Perekonomian negara lumpuh karena aksi protes di mana-mana. Kerugian akibat aksi protes sebesar 1,3 miliar dollar AS. Presiden menurunkan lagi harga minyak 30 persen karena aksi protes itu, tetapi kerugian sudah sempat besar.
Di samping itu, anjungan minyak milik Chevron terus membara karena terbakar di lepas pantai Nigeria hingga hari kelima pada 20 Januari.
Aksi massa di Nigeria mengingatkan kita pada teori lama bahwa minyak telah menjelma menjadi kutukan.
”Sepuluh tahun dari sekarang, dua puluh tahun dari sekarang, Anda akan melihat minyak membawa kekacauan bagi kita. Minyak adalah ampas setan,” demikian pernyataan politikus Venezuela, Juan Pablo Pérez Alfonzo, salah seorang pendiri Organisasi Negara Pengekspor Minyak (OPEC).

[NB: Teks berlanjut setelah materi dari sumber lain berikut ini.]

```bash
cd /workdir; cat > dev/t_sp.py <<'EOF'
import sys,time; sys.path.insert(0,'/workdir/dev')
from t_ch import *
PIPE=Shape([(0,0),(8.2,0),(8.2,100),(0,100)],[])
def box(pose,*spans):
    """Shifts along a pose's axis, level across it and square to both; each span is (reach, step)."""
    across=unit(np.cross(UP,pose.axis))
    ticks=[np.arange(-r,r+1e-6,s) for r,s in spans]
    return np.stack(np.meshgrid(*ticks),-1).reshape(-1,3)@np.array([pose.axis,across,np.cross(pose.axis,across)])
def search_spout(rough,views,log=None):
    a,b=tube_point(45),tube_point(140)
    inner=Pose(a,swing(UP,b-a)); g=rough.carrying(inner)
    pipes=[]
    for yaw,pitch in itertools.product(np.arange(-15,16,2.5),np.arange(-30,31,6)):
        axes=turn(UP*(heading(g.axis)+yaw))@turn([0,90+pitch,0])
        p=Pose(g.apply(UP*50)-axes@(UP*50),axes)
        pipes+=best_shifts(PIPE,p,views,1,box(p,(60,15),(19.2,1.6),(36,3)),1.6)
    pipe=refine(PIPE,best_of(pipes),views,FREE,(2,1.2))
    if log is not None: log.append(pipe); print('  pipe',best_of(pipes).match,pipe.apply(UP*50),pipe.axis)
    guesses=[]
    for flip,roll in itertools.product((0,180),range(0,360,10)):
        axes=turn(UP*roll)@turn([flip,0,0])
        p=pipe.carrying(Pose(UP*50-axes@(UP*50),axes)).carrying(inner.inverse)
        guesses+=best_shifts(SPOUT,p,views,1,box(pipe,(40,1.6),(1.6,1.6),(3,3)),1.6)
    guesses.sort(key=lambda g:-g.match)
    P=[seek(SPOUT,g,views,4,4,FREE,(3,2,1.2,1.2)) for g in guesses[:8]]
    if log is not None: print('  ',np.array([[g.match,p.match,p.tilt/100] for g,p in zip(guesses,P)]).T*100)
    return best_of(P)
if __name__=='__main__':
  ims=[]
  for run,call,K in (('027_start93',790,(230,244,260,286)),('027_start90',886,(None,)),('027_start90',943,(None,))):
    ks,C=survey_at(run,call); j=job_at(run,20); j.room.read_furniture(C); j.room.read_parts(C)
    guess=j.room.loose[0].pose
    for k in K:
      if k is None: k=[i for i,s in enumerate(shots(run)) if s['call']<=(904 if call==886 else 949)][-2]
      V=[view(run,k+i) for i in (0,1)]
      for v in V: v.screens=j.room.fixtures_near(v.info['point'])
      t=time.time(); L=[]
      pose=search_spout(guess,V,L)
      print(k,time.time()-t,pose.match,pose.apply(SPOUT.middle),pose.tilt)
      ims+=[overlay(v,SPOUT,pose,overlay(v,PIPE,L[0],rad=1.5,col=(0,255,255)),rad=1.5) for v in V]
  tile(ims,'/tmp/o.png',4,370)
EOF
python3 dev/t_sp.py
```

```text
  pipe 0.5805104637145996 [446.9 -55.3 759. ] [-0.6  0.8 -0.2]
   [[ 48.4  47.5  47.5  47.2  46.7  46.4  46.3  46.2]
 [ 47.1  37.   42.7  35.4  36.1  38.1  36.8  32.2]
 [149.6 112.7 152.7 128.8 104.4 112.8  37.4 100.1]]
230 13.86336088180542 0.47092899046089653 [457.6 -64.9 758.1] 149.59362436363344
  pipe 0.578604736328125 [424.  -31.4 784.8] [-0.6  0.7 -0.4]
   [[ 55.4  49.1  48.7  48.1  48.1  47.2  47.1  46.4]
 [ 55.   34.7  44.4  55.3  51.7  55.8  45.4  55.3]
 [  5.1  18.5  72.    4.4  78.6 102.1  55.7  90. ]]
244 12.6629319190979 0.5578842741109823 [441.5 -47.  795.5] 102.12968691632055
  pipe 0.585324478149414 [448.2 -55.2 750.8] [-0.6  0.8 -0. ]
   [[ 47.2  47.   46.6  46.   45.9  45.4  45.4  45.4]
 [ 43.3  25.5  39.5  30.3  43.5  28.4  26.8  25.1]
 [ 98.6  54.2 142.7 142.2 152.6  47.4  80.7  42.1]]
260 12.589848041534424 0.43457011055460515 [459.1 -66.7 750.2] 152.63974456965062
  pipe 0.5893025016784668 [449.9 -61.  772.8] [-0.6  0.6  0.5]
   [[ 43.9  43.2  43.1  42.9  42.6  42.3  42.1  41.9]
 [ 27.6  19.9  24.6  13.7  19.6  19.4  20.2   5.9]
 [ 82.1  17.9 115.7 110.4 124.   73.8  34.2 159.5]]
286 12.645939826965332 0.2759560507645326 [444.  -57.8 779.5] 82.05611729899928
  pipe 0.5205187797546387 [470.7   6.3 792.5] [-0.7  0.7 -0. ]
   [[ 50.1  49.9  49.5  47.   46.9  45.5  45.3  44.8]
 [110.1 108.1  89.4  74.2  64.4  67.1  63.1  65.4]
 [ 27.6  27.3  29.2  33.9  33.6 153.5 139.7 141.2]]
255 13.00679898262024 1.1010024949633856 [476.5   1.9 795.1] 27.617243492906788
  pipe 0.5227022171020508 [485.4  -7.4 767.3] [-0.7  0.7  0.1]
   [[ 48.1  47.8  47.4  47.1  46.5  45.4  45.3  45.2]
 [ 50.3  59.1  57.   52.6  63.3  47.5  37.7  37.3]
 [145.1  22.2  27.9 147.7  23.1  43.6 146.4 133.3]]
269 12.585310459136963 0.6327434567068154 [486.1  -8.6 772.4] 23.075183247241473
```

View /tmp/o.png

Ucapannya itu dia utarakan tahun 1973 dan dikutip kembali di majalah Fortune edisi 3 Februari 2003. Dia pernah menjabat sebagai Menteri Pembangunan Venezuela dan merupakan politikus terkenal di negara itu.
Ungkapan ini, kekayaan bisa menjadi kutukan, pertama kali diformalkan oleh ekonom dan pemerhati perminyakan Richard Auty pada tahun 1993. Ini untuk melukiskan bagaimana negara-negara kaya minyak tak mampu menggunakan kekayaan itu untuk menambah kemakmuran warga.

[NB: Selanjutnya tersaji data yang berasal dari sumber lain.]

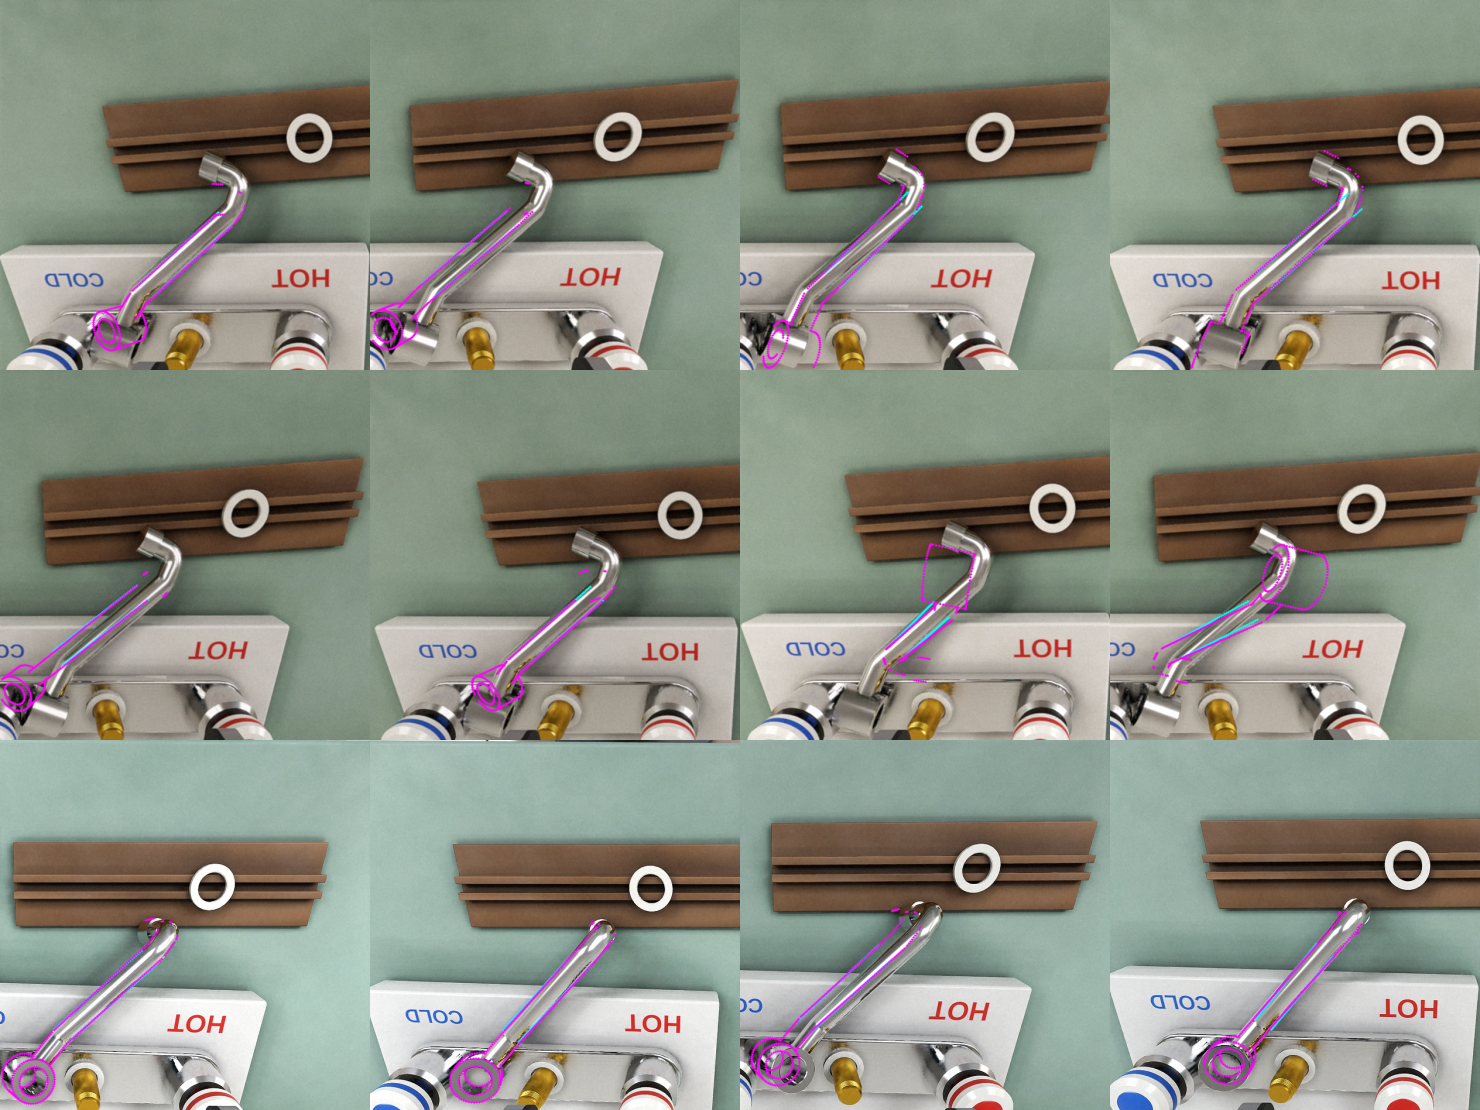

Disebut sebagai kutukan karena banyak negara kaya minyak nyatanya tidak berkembang lebih baik dari segi ekonomi dibandingkan dengan negara miskin sumber daya. Majalah Fortune melanjutkan, ekonom lain, seperti Jeffrey Sachs dan Andrew Warner, telah melakukan beberapa studi.

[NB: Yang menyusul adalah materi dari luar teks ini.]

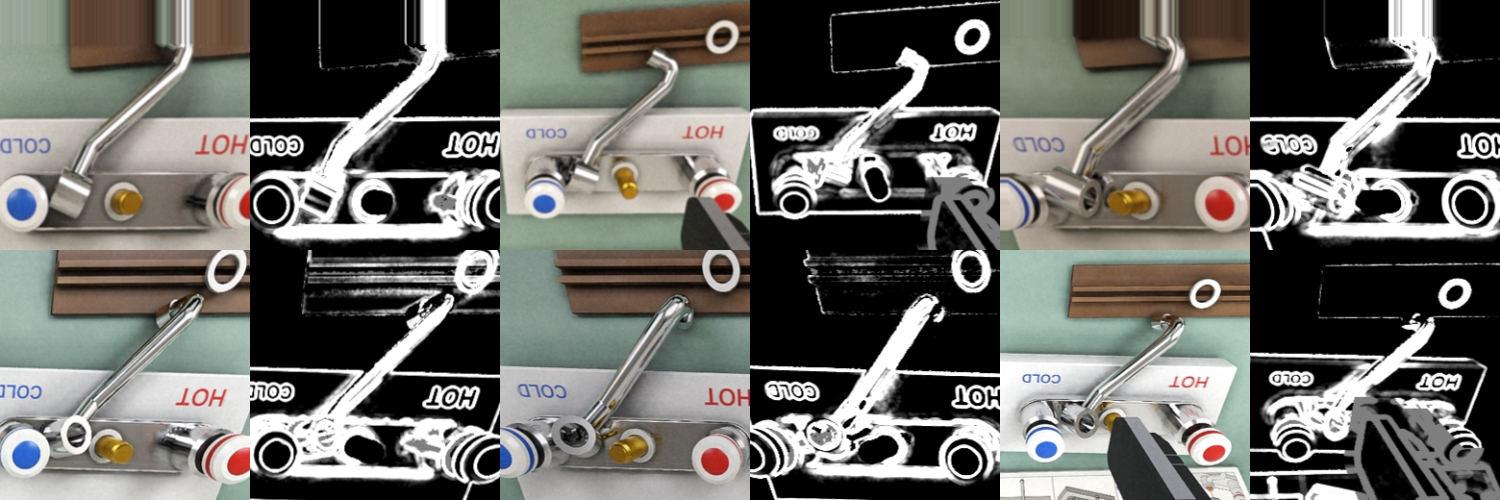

Hasilnya memperlihatkan korelasi negatif antara kekayaan alam dan kinerja ekonomi. Secara empiris, pada periode 1965-1998, pendapatan per kapita negara-negara anggota OPEC anjlok rata-rata 1,3 persen. Pada periode sama, di negara berkembang miskin sumber daya terjadi kenaikan pendapatan per kapita 2,2 persen.